In what form should radioelements for transmutation be inserted into a reactor core? New types of fuel have been designed to optimise transmutation performance. Two methods have been evaluated for introducing minor actinides into reactor cores: a homogeneous method, where the elements to be transmuted are distributed throughout the fuel, and a heterogeneous method where these elements are concentrated in special assembles. Fuels based on americium or other long-lived elements have been successfully inserted into reactors. The test programme will last until 2008.

Hybrid reactor demonstration facility
Reactors coupled with an accelerator could be used for incinerating radioactive waste. These hybrid systems combine a high-intensity proton accelerator (not shown in the figure), from which the protons enter the top left part of the reactor and generate fast neutrons, entering a subcritical fast neutron reactor. The possible use of these Accelerator Driven Systems or ADSs is still a long way off.
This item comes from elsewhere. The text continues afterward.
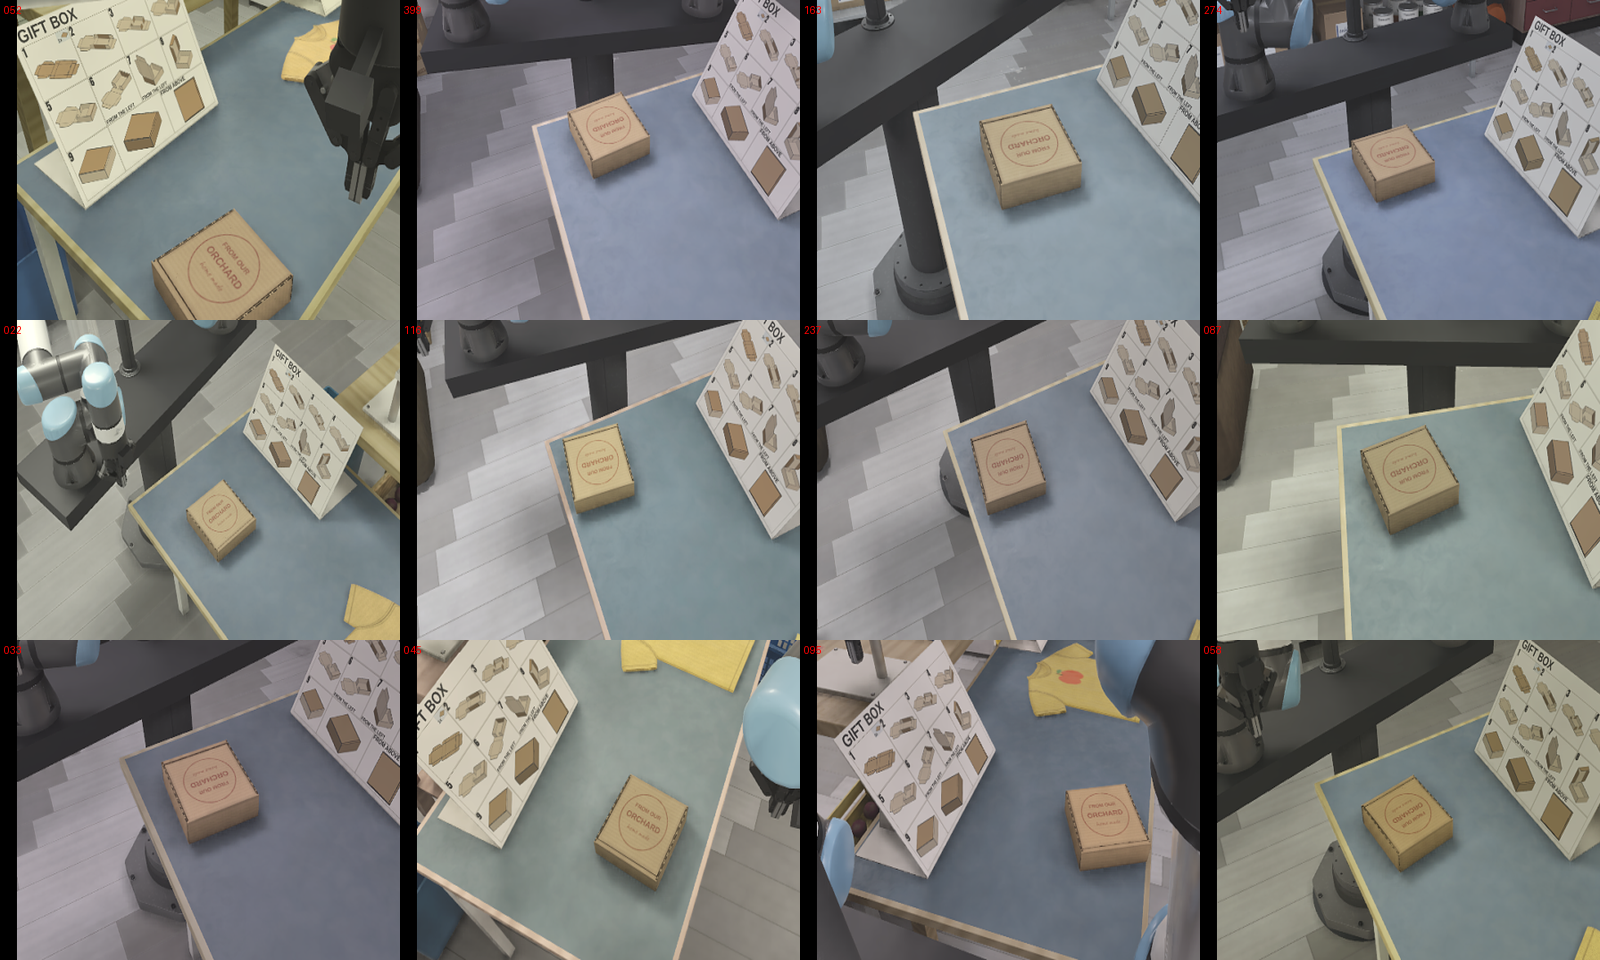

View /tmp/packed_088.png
The first demonstration facilities or prototypes such as the European MYRRHA project are envisaged for decades 2020-2030 at the earliest

In principle ADS reactors controlled by an accelerator deliver better performance. Although FNRs are capable of burning their own actinides by recycling them, ADSs can burn a core consisting only of actinides.

There are many technological barriers to be lifted before these systems can see the light of day. European projects and research are currently in progress. The CNRS is actively involved in them, with the study of subcritical reactor cores (MUSE experiments), high-intensity proton injector (IPHI) projects, and targets for neutron production by spallation.